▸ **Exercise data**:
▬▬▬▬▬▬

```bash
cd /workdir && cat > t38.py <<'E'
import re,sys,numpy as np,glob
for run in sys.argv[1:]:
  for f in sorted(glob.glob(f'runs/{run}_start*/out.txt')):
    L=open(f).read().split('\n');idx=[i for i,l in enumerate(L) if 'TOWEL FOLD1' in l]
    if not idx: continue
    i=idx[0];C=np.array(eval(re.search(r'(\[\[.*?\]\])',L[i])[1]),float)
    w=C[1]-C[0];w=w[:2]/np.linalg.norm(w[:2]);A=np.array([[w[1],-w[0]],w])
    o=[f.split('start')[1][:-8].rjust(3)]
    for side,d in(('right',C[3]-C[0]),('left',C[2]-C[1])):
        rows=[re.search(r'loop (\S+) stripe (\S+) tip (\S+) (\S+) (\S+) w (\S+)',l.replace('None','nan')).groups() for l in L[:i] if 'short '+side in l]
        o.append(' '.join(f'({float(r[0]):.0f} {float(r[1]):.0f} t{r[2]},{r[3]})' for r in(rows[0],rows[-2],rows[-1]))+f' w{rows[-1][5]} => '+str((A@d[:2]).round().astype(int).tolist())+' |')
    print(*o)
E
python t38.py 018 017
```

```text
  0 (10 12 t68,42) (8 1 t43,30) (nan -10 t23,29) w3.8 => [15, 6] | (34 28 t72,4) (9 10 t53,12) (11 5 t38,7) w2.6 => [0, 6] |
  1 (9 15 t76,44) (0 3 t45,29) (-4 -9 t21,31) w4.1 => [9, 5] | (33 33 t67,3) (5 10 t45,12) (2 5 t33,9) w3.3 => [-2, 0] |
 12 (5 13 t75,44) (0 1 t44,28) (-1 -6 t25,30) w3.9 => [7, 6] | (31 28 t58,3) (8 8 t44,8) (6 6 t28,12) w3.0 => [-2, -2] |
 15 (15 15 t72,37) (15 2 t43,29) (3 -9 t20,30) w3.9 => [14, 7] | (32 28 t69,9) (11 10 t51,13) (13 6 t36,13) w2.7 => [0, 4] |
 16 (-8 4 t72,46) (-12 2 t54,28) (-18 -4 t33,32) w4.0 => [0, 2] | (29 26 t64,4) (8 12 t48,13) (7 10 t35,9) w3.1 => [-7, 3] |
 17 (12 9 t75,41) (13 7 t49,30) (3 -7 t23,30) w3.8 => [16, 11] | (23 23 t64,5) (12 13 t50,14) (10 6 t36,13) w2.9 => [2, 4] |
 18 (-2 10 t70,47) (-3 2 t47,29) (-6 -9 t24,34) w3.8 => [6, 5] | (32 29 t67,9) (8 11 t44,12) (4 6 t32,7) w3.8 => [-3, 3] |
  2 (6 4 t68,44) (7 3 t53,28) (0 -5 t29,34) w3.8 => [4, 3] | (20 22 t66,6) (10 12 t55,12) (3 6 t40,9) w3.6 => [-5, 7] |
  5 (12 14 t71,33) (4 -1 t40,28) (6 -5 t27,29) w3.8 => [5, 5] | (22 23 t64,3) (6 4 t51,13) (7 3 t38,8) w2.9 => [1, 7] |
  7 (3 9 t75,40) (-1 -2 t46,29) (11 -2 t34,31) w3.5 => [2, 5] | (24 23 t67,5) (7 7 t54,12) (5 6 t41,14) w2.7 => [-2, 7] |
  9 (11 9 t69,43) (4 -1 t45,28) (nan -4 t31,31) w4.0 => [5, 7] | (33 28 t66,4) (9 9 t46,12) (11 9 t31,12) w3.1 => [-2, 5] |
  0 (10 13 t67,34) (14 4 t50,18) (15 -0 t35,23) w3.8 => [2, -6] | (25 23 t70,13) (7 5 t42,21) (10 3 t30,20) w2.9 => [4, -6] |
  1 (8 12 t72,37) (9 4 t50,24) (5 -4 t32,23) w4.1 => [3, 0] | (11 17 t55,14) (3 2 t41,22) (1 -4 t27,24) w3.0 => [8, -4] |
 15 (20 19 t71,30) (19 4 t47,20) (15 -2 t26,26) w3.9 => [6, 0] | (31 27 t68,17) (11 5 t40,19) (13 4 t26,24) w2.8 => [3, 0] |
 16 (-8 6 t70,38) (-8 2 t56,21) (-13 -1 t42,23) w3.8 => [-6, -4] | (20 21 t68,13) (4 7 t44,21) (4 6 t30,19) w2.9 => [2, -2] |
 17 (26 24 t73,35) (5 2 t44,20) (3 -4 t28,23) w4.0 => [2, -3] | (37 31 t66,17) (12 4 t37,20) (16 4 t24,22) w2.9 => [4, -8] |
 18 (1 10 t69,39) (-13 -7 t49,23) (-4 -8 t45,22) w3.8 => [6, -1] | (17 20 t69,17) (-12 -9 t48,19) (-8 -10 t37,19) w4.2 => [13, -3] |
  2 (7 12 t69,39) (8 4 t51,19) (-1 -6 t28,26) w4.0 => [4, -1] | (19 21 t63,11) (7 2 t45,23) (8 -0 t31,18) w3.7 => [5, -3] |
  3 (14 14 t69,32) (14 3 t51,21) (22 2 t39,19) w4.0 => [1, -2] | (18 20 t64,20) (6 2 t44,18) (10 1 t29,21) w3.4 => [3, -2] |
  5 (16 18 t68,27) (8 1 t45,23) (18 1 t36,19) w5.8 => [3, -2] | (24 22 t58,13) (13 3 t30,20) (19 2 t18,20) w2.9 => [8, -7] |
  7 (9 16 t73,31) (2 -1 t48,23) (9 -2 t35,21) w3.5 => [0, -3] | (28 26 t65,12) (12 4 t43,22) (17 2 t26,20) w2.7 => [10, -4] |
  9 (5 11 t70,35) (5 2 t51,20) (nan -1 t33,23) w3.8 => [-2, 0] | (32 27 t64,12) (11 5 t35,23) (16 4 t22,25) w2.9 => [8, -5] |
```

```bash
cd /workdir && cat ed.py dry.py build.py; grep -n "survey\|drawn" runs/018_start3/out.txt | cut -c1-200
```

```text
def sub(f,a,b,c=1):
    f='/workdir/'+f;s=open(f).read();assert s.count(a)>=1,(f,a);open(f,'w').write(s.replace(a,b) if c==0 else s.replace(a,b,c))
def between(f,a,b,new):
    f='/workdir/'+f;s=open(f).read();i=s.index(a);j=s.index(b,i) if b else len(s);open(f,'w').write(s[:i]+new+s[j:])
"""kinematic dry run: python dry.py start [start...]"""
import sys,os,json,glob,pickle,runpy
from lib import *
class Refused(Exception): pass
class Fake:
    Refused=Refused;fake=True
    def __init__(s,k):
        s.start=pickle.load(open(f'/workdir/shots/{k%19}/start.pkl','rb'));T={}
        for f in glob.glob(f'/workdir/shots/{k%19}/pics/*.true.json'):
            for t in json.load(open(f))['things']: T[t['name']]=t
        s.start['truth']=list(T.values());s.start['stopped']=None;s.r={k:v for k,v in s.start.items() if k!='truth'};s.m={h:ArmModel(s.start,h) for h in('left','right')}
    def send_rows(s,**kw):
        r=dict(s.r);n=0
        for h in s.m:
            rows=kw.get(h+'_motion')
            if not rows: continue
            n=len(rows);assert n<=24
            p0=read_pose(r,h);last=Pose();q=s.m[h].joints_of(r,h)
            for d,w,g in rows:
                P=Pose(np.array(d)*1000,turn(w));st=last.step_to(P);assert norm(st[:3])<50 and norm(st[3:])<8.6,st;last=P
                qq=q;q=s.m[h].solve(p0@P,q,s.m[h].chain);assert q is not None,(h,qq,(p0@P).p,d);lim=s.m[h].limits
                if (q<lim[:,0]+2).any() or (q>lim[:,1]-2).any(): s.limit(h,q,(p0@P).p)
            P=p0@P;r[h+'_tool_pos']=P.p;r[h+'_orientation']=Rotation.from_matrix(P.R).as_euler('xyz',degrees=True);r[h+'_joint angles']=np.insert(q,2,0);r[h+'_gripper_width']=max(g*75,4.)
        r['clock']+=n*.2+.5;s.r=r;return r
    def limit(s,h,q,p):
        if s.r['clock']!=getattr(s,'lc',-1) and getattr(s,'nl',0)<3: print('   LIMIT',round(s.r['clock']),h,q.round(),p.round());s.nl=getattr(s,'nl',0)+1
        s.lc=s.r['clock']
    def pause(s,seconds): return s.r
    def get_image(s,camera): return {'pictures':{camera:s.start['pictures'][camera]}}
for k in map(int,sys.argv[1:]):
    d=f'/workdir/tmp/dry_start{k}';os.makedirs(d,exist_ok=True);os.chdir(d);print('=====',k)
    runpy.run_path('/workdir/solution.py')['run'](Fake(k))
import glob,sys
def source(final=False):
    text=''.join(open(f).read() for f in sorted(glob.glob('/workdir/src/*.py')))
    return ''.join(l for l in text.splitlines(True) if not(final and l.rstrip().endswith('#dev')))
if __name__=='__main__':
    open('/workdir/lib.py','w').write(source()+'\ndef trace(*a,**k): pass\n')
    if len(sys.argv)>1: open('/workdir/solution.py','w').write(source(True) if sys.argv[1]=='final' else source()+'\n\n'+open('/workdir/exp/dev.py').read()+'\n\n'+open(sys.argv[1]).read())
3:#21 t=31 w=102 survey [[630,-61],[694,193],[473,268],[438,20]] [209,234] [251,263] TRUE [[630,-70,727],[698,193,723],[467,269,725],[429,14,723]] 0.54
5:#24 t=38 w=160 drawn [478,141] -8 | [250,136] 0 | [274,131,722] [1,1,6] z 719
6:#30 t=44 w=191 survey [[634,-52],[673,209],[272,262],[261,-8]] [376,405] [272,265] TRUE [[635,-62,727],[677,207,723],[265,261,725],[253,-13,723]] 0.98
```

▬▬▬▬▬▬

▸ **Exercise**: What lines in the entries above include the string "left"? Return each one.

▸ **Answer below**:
    for side,d in(('right',C[3]-C[0]),('left',C[2]-C[1])):
        s.start['truth']=list(T.values());s.start['stopped']=None;s.r={k:v for k,v in s.start.items() if k!='truth'};s.m={h:ArmModel(s.start,h) for h in('left','right')}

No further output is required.